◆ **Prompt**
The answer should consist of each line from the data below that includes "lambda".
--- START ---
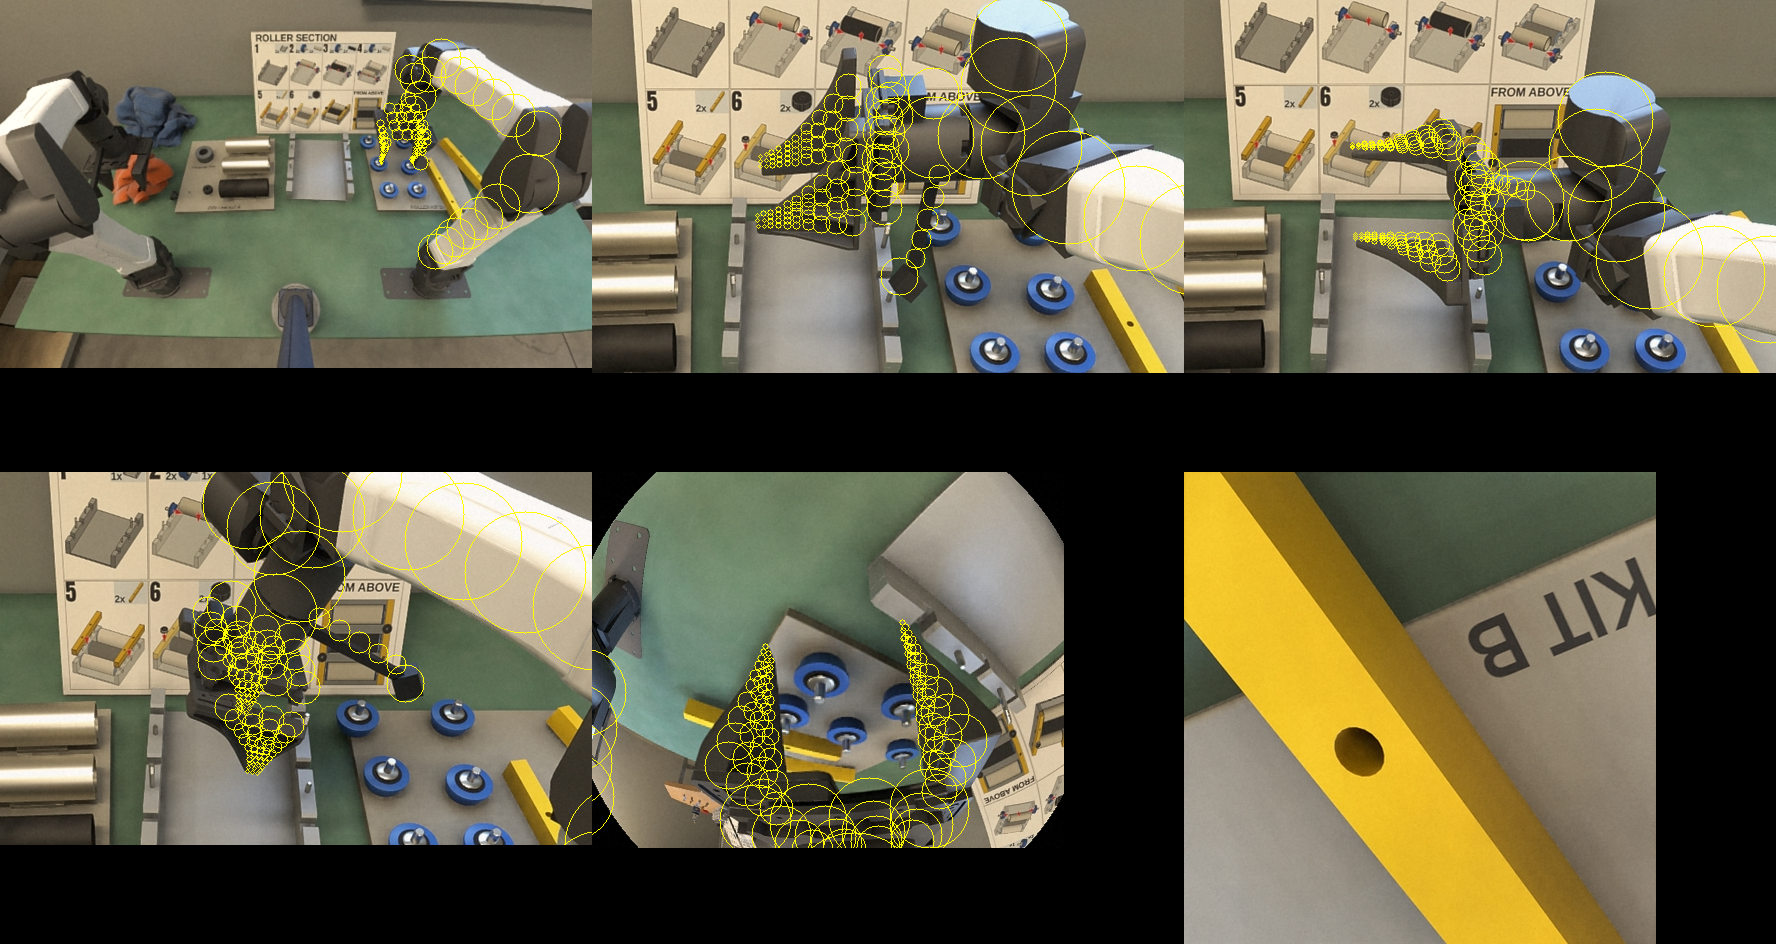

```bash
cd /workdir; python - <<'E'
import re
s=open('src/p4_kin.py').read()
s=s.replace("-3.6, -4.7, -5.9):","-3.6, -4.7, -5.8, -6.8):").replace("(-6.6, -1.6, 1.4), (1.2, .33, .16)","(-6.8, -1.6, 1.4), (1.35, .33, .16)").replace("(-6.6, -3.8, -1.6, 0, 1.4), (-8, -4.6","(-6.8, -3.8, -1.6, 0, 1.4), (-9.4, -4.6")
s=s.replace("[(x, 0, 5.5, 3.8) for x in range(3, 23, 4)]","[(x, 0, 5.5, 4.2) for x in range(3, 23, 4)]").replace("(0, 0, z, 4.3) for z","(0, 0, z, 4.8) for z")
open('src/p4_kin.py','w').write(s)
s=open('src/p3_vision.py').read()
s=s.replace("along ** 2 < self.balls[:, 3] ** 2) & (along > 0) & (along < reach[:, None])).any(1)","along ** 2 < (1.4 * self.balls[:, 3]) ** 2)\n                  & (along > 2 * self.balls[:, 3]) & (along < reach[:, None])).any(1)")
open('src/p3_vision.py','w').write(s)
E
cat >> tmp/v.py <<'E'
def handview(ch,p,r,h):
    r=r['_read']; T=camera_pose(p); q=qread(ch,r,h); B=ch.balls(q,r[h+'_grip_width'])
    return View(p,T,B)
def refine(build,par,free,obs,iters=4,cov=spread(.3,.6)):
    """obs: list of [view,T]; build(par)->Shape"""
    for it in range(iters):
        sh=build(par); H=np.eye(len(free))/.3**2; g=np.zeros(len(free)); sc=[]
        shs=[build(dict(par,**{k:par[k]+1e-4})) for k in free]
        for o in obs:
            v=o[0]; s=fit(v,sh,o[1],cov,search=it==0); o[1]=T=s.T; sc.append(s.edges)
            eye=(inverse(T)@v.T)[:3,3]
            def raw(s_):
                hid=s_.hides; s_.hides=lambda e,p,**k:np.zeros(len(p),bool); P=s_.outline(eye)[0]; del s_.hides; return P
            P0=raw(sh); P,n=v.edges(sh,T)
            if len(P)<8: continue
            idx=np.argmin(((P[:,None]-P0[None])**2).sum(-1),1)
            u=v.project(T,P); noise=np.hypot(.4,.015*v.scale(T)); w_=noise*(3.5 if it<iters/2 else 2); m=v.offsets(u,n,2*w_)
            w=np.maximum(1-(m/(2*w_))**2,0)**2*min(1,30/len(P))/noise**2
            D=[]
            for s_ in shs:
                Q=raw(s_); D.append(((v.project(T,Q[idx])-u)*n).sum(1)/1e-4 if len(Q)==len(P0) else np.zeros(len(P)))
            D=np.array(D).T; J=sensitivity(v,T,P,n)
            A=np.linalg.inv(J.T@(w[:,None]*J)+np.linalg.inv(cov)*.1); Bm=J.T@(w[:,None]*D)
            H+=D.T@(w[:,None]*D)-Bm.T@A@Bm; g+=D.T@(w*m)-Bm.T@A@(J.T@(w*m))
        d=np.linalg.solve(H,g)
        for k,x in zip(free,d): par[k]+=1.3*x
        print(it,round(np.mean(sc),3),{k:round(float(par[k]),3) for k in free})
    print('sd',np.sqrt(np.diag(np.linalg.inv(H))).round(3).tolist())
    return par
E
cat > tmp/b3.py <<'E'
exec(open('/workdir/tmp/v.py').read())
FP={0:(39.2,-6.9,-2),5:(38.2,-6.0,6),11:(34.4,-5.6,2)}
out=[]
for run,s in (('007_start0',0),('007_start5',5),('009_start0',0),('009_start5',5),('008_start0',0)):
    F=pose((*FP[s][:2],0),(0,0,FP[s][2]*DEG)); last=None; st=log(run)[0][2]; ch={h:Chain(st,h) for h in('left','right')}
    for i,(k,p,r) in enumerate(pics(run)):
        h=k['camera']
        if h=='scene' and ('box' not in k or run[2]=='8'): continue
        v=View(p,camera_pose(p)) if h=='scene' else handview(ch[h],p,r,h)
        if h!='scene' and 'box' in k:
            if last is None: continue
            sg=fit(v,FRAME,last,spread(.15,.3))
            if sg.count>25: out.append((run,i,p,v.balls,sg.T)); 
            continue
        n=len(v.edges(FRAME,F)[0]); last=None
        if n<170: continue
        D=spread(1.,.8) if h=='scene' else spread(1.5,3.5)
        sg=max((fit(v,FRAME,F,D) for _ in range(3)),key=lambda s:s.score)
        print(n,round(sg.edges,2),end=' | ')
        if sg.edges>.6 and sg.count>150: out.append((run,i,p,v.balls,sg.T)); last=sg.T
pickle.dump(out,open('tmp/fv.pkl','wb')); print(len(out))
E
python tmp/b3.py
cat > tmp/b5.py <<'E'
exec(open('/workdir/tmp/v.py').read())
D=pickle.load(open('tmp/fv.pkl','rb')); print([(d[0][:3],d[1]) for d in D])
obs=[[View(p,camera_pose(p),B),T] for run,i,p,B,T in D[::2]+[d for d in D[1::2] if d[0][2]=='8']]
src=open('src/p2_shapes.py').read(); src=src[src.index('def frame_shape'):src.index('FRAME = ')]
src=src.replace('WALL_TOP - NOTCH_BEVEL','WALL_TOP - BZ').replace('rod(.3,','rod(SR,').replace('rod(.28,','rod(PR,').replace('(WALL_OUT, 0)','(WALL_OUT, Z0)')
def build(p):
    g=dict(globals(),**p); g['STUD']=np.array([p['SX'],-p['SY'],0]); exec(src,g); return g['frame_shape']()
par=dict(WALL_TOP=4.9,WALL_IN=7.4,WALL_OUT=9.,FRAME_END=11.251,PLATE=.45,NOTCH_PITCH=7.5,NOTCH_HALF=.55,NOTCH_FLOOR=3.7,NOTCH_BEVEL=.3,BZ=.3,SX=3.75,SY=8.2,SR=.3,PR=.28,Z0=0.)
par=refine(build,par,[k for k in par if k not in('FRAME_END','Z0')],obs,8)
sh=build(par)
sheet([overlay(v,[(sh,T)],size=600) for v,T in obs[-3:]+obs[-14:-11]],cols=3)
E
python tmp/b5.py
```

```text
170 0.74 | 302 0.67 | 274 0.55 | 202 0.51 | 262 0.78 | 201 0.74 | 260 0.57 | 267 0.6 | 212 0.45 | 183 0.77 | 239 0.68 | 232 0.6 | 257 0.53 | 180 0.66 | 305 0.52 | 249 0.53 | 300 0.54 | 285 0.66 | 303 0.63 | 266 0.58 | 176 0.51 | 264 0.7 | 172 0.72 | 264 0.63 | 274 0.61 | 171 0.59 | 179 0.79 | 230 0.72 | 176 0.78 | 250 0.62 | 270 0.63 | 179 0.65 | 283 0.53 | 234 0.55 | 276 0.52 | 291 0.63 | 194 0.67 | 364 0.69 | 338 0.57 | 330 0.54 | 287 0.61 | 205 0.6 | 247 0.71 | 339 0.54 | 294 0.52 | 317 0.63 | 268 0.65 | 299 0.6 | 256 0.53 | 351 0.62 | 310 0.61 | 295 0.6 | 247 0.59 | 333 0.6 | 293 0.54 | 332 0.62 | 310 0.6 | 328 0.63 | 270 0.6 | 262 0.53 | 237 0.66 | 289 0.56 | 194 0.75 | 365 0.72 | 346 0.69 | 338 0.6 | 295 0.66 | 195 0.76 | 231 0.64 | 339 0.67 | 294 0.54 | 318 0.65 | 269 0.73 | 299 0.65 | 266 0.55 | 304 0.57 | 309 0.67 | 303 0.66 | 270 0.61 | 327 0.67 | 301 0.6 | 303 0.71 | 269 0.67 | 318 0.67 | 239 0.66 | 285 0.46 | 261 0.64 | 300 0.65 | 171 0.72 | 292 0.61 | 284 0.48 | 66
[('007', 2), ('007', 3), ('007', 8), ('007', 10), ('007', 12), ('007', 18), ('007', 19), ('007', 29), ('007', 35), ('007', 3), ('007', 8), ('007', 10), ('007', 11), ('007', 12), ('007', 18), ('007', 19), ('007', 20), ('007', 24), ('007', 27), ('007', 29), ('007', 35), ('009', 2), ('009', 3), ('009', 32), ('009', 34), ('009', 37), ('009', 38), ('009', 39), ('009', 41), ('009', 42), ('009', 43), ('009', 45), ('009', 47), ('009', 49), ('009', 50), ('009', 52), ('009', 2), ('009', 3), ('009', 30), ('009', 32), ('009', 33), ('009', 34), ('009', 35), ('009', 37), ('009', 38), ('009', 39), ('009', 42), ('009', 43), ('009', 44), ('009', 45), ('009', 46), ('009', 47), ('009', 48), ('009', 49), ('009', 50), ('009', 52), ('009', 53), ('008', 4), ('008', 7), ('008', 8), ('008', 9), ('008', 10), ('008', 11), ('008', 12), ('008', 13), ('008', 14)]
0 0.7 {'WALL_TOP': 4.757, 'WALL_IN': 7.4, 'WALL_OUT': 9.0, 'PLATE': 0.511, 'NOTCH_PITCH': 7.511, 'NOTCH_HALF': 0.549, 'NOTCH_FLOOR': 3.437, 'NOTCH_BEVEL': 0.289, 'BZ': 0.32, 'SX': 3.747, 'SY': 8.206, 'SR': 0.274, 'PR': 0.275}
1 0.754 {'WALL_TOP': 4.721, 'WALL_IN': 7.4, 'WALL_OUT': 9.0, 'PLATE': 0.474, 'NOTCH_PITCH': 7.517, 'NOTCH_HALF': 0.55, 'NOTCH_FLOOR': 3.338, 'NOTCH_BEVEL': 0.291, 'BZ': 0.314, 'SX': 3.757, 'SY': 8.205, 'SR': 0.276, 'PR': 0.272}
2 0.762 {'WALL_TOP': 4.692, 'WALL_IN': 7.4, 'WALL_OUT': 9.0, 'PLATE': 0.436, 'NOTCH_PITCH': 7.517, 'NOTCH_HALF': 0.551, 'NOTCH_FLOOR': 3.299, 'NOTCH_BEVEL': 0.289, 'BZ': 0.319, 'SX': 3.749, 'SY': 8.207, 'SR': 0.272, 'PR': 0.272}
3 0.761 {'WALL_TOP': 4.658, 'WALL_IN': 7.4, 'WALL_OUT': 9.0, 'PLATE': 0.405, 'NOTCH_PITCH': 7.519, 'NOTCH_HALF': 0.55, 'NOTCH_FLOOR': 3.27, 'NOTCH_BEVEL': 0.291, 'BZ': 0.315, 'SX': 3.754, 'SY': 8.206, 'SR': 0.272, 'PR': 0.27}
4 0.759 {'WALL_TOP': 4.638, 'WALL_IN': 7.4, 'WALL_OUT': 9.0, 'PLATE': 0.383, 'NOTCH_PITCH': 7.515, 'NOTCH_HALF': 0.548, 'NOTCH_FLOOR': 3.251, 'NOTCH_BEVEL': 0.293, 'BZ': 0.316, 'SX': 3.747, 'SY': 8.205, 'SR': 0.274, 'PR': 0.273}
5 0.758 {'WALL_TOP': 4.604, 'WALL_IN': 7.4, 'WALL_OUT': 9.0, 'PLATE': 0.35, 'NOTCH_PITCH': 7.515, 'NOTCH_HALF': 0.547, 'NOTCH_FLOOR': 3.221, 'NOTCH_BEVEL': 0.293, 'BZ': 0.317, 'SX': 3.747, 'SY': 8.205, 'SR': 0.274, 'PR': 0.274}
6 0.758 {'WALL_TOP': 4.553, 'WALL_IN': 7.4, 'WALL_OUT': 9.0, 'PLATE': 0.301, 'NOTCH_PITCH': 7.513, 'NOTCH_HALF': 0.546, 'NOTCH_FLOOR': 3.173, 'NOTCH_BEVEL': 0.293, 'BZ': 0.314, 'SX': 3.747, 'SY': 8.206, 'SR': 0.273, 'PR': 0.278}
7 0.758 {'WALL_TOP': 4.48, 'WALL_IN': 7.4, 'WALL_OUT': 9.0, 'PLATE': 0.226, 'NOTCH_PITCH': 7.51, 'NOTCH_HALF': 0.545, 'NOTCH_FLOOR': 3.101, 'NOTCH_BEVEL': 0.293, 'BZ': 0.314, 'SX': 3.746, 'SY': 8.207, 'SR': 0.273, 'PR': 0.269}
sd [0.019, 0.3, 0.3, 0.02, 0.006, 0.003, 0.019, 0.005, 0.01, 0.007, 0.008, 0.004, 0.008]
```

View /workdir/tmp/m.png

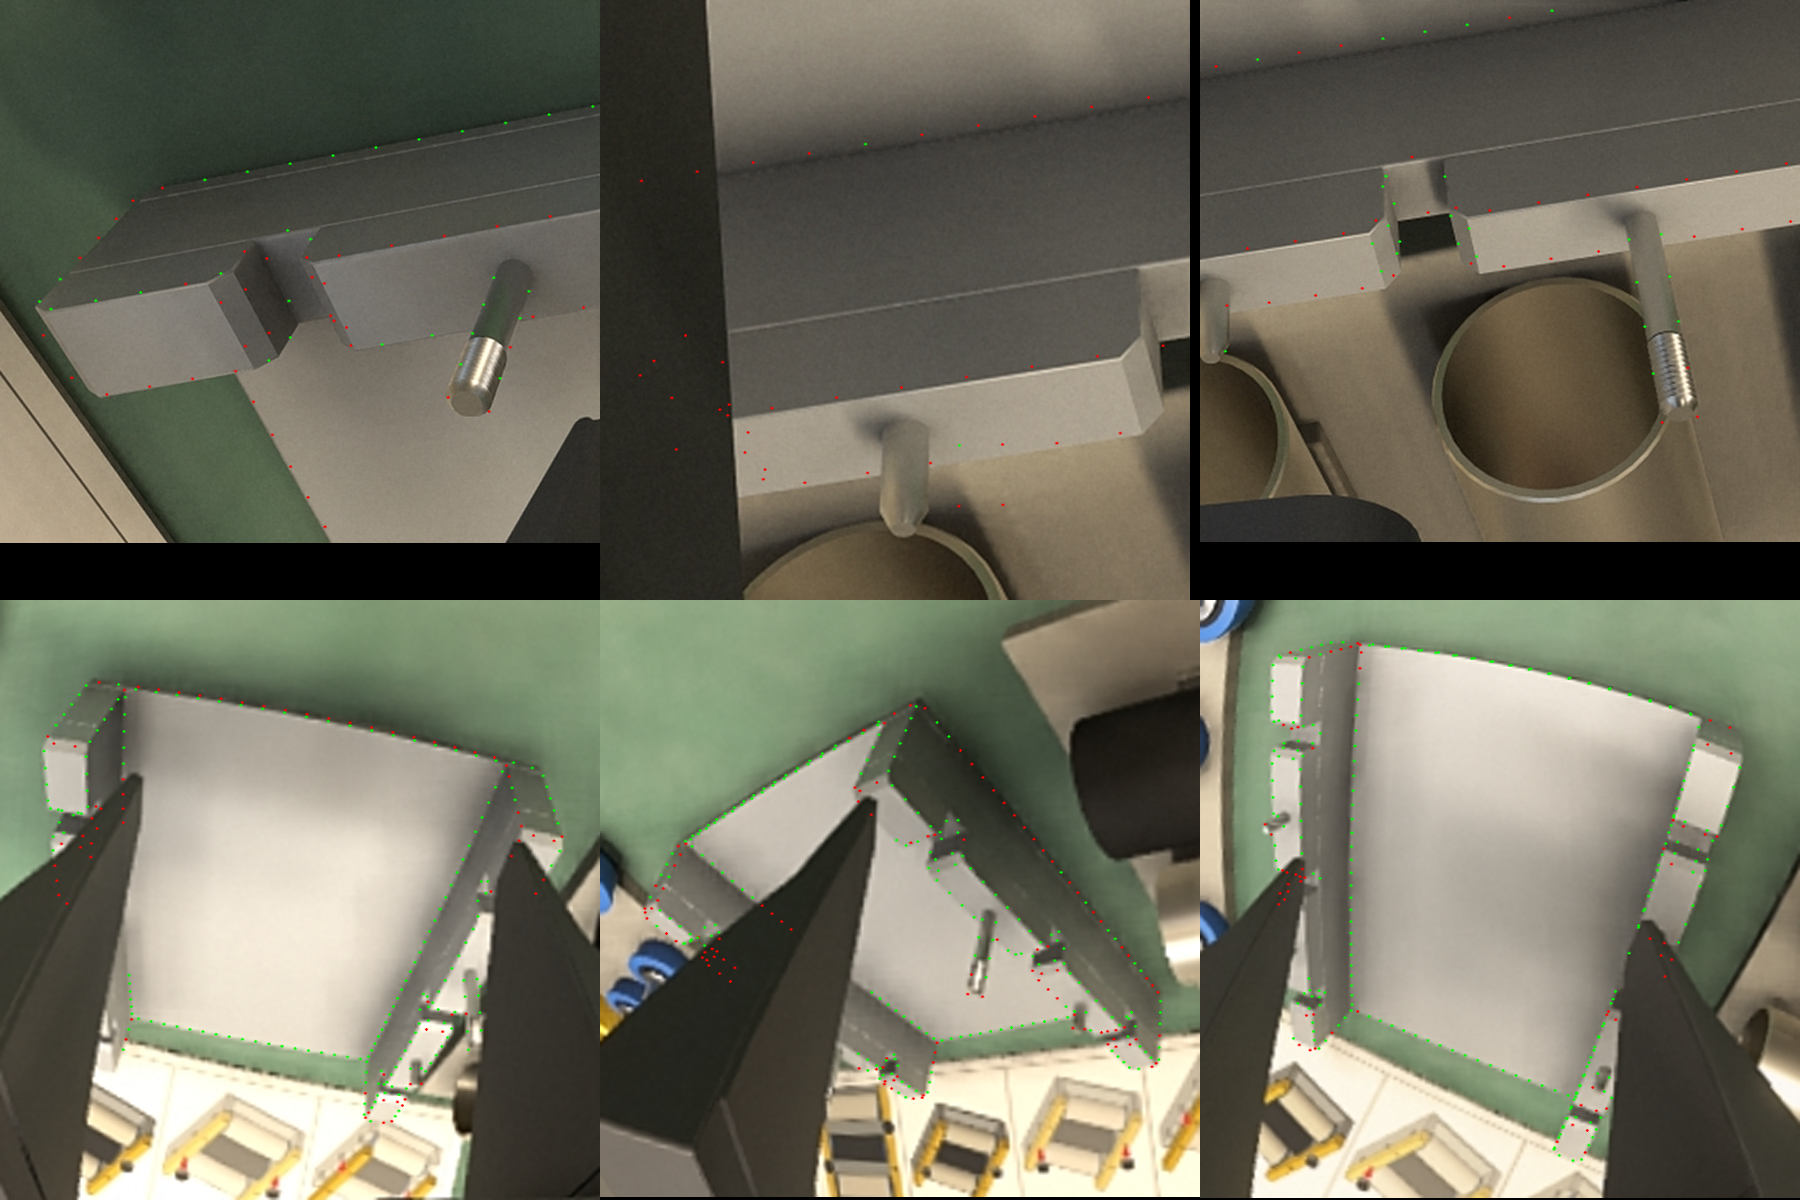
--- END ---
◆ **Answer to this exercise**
                hid=s_.hides; s_.hides=lambda e,p,**k:np.zeros(len(p),bool); P=s_.outline(eye)[0]; del s_.hides; return P
        sg=max((fit(v,FRAME,F,D) for _ in range(3)),key=lambda s:s.score)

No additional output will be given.